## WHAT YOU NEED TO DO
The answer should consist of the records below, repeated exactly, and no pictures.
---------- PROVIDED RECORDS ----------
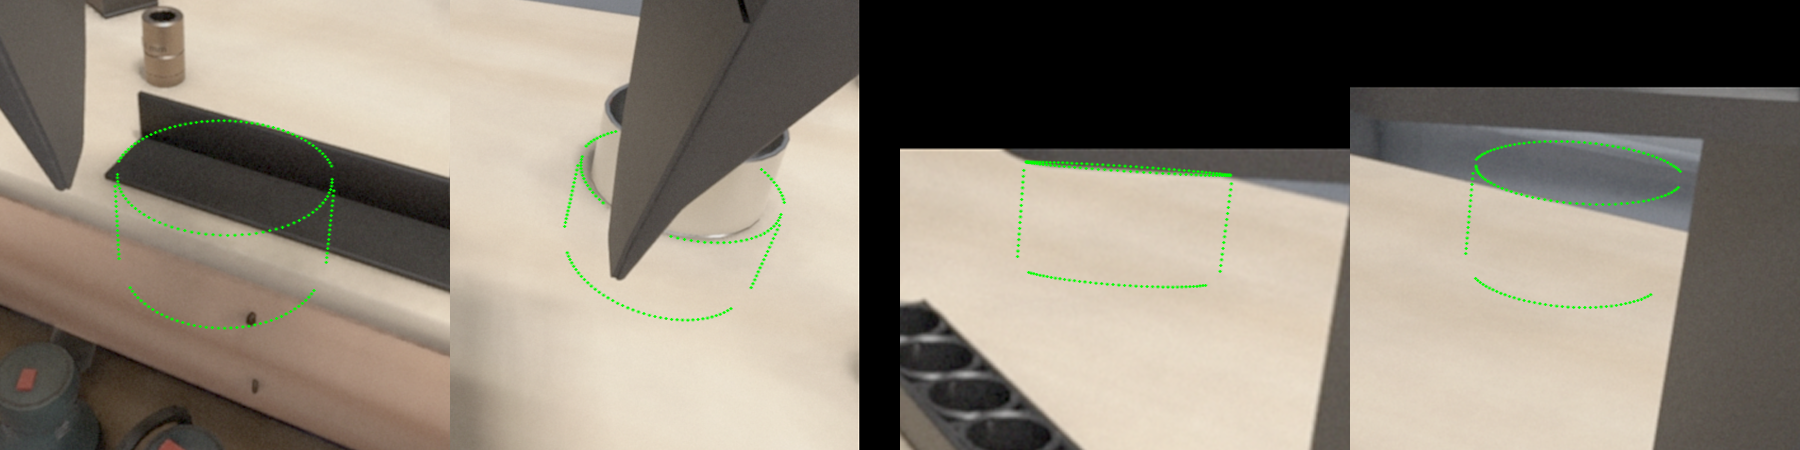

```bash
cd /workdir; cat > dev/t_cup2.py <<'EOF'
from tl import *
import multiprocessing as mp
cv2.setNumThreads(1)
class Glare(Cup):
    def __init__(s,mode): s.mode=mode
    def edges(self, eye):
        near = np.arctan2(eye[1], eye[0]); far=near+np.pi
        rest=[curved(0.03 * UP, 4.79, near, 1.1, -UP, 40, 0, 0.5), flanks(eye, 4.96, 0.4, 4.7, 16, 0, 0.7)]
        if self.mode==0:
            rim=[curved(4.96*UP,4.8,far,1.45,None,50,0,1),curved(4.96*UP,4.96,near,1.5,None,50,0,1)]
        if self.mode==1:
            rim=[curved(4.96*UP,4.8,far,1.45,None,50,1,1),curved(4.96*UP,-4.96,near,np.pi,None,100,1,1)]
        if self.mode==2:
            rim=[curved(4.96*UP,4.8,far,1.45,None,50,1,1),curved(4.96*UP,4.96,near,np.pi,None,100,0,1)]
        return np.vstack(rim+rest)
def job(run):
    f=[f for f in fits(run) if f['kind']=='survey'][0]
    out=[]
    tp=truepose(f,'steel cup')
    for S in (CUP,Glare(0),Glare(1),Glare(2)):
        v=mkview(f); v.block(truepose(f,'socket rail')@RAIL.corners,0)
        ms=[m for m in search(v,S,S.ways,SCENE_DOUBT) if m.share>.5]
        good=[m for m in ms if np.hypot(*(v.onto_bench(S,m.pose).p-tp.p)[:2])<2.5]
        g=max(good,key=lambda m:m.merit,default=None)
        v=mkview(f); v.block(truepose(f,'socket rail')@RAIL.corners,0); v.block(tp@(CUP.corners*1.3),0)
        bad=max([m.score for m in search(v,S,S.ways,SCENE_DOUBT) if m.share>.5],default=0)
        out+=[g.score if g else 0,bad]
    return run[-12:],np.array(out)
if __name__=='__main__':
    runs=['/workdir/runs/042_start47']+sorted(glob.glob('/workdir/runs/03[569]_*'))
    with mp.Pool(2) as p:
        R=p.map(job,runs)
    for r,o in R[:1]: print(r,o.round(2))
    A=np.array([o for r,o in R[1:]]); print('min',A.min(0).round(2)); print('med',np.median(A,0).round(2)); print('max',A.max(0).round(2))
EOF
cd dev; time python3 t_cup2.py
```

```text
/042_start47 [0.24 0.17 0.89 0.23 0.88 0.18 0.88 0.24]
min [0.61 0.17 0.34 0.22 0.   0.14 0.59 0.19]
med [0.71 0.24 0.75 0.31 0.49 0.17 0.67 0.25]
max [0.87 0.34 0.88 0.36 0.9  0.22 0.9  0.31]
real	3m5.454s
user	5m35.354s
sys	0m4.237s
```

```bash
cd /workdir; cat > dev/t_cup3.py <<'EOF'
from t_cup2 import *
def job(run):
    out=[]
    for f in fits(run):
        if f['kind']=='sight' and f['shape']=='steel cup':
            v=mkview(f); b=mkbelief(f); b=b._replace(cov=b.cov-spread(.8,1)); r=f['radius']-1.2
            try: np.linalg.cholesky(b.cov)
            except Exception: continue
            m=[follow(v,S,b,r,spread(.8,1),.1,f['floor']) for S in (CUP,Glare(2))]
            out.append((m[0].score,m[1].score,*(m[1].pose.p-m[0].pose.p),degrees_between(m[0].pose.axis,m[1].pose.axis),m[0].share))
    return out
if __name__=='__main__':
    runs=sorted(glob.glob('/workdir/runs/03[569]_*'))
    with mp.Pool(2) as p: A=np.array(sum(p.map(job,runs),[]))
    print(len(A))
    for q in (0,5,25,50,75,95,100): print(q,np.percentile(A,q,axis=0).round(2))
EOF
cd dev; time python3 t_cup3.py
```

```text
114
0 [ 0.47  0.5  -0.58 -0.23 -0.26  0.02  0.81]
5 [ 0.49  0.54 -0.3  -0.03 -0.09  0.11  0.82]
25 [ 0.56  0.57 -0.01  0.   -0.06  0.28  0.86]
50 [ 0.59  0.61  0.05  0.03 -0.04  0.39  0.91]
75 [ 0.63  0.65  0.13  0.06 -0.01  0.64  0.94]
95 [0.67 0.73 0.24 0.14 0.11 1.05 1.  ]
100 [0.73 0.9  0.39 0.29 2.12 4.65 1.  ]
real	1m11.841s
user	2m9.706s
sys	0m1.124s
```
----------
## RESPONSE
```bash
cd /workdir; cat > dev/t_cup2.py <<'EOF'
from tl import *
import multiprocessing as mp
cv2.setNumThreads(1)
class Glare(Cup):
    def __init__(s,mode): s.mode=mode
    def edges(self, eye):
        near = np.arctan2(eye[1], eye[0]); far=near+np.pi
        rest=[curved(0.03 * UP, 4.79, near, 1.1, -UP, 40, 0, 0.5), flanks(eye, 4.96, 0.4, 4.7, 16, 0, 0.7)]
        if self.mode==0:
            rim=[curved(4.96*UP,4.8,far,1.45,None,50,0,1),curved(4.96*UP,4.96,near,1.5,None,50,0,1)]
        if self.mode==1:
            rim=[curved(4.96*UP,4.8,far,1.45,None,50,1,1),curved(4.96*UP,-4.96,near,np.pi,None,100,1,1)]
        if self.mode==2:
            rim=[curved(4.96*UP,4.8,far,1.45,None,50,1,1),curved(4.96*UP,4.96,near,np.pi,None,100,0,1)]
        return np.vstack(rim+rest)
def job(run):
    f=[f for f in fits(run) if f['kind']=='survey'][0]
    out=[]
    tp=truepose(f,'steel cup')
    for S in (CUP,Glare(0),Glare(1),Glare(2)):
        v=mkview(f); v.block(truepose(f,'socket rail')@RAIL.corners,0)
        ms=[m for m in search(v,S,S.ways,SCENE_DOUBT) if m.share>.5]
        good=[m for m in ms if np.hypot(*(v.onto_bench(S,m.pose).p-tp.p)[:2])<2.5]
        g=max(good,key=lambda m:m.merit,default=None)
        v=mkview(f); v.block(truepose(f,'socket rail')@RAIL.corners,0); v.block(tp@(CUP.corners*1.3),0)
        bad=max([m.score for m in search(v,S,S.ways,SCENE_DOUBT) if m.share>.5],default=0)
        out+=[g.score if g else 0,bad]
    return run[-12:],np.array(out)
if __name__=='__main__':
    runs=['/workdir/runs/042_start47']+sorted(glob.glob('/workdir/runs/03[569]_*'))
    with mp.Pool(2) as p:
        R=p.map(job,runs)
    for r,o in R[:1]: print(r,o.round(2))
    A=np.array([o for r,o in R[1:]]); print('min',A.min(0).round(2)); print('med',np.median(A,0).round(2)); print('max',A.max(0).round(2))
EOF
cd dev; time python3 t_cup2.py
```

```text
/042_start47 [0.24 0.17 0.89 0.23 0.88 0.18 0.88 0.24]
min [0.61 0.17 0.34 0.22 0.   0.14 0.59 0.19]
med [0.71 0.24 0.75 0.31 0.49 0.17 0.67 0.25]
max [0.87 0.34 0.88 0.36 0.9  0.22 0.9  0.31]
real	3m5.454s
user	5m35.354s
sys	0m4.237s
```

```bash
cd /workdir; cat > dev/t_cup3.py <<'EOF'
from t_cup2 import *
def job(run):
    out=[]
    for f in fits(run):
        if f['kind']=='sight' and f['shape']=='steel cup':
            v=mkview(f); b=mkbelief(f); b=b._replace(cov=b.cov-spread(.8,1)); r=f['radius']-1.2
            try: np.linalg.cholesky(b.cov)
            except Exception: continue
            m=[follow(v,S,b,r,spread(.8,1),.1,f['floor']) for S in (CUP,Glare(2))]
            out.append((m[0].score,m[1].score,*(m[1].pose.p-m[0].pose.p),degrees_between(m[0].pose.axis,m[1].pose.axis),m[0].share))
    return out
if __name__=='__main__':
    runs=sorted(glob.glob('/workdir/runs/03[569]_*'))
    with mp.Pool(2) as p: A=np.array(sum(p.map(job,runs),[]))
    print(len(A))
    for q in (0,5,25,50,75,95,100): print(q,np.percentile(A,q,axis=0).round(2))
EOF
cd dev; time python3 t_cup3.py
```

```text
114
0 [ 0.47  0.5  -0.58 -0.23 -0.26  0.02  0.81]
5 [ 0.49  0.54 -0.3  -0.03 -0.09  0.11  0.82]
25 [ 0.56  0.57 -0.01  0.   -0.06  0.28  0.86]
50 [ 0.59  0.61  0.05  0.03 -0.04  0.39  0.91]
75 [ 0.63  0.65  0.13  0.06 -0.01  0.64  0.94]
95 [0.67 0.73 0.24 0.14 0.11 1.05 1.  ]
100 [0.73 0.9  0.39 0.29 2.12 4.65 1.  ]
real	1m11.841s
user	2m9.706s
sys	0m1.124s
```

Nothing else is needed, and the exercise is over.